She released him with a scowl, and with a few deft movements made her red curls vanish again beneath the tightly drawn kerchief. When the leather cap came down to seal them in, Locke felt a pang of disappointment.
“You’re lucky nobody else saw,” said Beth, shoving No-Teeth forward. “Gods love you, you little slug, you’re just lucky nobody else saw. Quick, now. At my heel, you two.”

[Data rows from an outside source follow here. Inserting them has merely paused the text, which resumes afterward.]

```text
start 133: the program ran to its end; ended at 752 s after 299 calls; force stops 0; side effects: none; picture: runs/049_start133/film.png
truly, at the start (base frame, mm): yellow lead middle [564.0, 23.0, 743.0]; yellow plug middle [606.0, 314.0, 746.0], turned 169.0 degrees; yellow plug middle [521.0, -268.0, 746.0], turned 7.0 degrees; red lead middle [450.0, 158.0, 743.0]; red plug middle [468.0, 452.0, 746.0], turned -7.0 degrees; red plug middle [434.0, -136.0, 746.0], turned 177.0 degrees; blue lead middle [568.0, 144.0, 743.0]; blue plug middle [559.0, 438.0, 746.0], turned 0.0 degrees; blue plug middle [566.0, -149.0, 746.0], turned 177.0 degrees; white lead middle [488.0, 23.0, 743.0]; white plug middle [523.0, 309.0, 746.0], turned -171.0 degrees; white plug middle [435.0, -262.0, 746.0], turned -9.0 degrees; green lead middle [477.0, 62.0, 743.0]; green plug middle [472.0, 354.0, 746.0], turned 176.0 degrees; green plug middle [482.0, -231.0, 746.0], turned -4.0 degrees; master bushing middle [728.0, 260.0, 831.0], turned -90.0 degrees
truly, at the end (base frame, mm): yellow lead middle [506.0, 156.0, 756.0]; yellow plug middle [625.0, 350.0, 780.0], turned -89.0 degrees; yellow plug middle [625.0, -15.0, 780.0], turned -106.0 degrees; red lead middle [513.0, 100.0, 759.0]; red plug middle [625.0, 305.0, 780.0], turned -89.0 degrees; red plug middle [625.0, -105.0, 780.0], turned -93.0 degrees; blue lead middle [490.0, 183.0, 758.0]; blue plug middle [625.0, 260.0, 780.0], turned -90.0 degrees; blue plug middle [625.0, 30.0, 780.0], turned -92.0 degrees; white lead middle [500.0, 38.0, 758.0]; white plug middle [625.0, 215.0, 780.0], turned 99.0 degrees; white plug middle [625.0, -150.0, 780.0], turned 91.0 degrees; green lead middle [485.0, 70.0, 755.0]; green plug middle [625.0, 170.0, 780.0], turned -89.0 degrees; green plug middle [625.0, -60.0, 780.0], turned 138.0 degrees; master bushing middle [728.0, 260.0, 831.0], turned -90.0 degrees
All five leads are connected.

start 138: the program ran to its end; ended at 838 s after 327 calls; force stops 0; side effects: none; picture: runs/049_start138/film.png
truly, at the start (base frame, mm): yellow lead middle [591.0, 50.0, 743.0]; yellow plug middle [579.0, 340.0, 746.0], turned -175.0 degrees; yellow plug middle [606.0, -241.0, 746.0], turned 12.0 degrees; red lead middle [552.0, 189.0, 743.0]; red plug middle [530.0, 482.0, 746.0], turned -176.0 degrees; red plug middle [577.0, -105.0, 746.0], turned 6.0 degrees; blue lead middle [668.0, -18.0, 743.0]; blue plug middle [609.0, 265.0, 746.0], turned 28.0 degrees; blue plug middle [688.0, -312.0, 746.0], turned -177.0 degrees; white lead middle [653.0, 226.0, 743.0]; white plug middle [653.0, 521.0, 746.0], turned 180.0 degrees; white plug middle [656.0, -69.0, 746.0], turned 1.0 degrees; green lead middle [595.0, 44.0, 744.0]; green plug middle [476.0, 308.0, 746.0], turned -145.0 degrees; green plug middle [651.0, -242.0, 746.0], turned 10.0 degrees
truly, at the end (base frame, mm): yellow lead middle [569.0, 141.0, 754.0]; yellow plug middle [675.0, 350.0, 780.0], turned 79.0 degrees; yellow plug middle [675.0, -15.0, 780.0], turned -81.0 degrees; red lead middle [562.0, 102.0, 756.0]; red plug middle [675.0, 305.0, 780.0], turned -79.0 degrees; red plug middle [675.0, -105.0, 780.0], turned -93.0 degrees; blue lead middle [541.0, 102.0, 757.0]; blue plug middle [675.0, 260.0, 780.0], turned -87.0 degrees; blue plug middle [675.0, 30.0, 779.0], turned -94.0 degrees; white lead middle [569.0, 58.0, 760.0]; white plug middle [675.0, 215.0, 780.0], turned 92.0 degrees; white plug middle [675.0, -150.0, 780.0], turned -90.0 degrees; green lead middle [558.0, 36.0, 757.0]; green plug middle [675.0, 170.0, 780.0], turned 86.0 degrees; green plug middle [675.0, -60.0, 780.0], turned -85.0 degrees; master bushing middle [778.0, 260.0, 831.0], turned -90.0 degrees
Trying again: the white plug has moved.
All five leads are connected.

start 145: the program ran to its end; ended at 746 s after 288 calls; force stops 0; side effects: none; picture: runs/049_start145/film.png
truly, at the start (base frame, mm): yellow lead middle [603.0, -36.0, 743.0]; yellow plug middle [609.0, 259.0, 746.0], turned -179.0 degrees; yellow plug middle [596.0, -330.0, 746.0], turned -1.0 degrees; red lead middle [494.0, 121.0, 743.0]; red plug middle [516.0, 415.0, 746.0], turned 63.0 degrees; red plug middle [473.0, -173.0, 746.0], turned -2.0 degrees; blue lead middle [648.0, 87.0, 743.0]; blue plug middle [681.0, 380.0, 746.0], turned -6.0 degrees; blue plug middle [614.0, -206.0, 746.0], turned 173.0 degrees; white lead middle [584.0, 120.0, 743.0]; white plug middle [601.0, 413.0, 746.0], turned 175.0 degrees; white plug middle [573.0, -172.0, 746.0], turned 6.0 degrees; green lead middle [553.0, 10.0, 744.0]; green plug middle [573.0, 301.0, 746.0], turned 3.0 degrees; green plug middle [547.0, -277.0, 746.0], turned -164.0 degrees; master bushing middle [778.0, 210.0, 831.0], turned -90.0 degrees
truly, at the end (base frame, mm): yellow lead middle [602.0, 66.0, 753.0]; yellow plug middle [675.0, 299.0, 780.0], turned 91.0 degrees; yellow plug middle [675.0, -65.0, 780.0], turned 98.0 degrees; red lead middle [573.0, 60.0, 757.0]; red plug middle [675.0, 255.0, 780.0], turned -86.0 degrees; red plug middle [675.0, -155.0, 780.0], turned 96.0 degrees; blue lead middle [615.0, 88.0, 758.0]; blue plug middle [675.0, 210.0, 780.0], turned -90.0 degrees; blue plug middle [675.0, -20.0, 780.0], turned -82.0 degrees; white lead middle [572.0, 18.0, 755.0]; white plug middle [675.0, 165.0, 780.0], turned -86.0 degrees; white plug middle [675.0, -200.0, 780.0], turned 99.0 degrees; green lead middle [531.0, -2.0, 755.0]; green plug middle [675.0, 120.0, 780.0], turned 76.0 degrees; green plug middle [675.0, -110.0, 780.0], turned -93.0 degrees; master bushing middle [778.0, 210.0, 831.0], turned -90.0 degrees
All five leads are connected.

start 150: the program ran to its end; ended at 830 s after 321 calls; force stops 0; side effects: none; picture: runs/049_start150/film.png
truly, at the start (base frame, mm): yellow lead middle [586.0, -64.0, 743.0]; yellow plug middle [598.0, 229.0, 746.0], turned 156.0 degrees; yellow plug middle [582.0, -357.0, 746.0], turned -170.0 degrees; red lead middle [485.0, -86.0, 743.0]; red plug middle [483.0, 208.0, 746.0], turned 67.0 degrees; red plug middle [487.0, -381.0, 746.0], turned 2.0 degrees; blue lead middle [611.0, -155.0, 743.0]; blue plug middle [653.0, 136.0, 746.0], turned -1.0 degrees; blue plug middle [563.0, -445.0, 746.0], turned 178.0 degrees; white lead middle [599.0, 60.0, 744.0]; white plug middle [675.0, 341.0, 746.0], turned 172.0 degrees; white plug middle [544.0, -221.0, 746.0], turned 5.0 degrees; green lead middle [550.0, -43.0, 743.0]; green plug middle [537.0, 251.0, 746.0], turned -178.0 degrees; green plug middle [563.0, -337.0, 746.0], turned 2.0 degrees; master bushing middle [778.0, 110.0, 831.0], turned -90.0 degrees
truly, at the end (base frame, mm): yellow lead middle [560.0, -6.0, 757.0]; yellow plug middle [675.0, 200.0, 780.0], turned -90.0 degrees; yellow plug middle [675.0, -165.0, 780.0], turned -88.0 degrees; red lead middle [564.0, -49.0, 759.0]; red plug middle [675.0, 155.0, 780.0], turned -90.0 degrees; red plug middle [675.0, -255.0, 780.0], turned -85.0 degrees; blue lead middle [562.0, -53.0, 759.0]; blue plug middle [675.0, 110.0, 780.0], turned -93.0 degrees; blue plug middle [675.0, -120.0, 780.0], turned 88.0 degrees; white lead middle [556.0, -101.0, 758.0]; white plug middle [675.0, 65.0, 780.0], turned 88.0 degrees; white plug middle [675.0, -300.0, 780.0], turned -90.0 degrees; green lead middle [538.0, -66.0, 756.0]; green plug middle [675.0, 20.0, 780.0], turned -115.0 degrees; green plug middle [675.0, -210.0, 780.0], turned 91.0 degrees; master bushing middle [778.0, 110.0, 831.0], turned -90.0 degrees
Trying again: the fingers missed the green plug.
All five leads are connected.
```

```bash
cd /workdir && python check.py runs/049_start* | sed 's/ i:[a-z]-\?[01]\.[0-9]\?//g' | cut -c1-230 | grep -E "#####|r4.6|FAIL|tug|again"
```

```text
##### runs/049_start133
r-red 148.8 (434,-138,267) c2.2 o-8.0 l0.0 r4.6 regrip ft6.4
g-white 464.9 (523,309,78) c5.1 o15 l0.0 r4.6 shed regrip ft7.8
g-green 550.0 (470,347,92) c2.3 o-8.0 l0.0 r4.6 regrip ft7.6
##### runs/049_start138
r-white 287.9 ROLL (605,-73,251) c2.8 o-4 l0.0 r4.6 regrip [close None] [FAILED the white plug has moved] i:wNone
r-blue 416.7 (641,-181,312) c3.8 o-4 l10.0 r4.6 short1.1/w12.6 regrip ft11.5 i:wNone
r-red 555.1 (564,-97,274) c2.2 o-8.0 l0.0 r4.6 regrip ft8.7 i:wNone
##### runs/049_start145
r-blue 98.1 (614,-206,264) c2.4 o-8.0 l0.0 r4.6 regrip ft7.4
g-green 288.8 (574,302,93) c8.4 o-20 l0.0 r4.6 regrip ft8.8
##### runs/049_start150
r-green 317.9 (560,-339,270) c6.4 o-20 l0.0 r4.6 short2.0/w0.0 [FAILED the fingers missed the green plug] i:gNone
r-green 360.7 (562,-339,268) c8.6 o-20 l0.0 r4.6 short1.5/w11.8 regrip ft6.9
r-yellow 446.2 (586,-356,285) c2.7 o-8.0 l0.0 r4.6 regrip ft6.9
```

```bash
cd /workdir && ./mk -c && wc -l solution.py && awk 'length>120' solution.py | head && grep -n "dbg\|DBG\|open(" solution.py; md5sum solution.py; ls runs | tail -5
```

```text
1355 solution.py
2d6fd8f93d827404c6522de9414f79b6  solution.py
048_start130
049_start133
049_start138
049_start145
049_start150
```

Locke and Tam followed her without a word, as close as nervous ducklings fixed on a mother’s tail feathers.
Locke shook with excitement. He’d been horrified at the incompetence of his assigned partners, but now he wondered if their problems could do anything but make him look better in Beth’s eyes. Oh yes. Let them whine, let them throw fits, let them go home with nothing in their hands. Hell, let them tip off the city watch and get chased through the streets to the sounds of whistles and baying dogs. She’d have to prefer anything to that, including him.
7
THEY EMERGED at last from the Mara Camorrazza into a whirl of noise and confusion.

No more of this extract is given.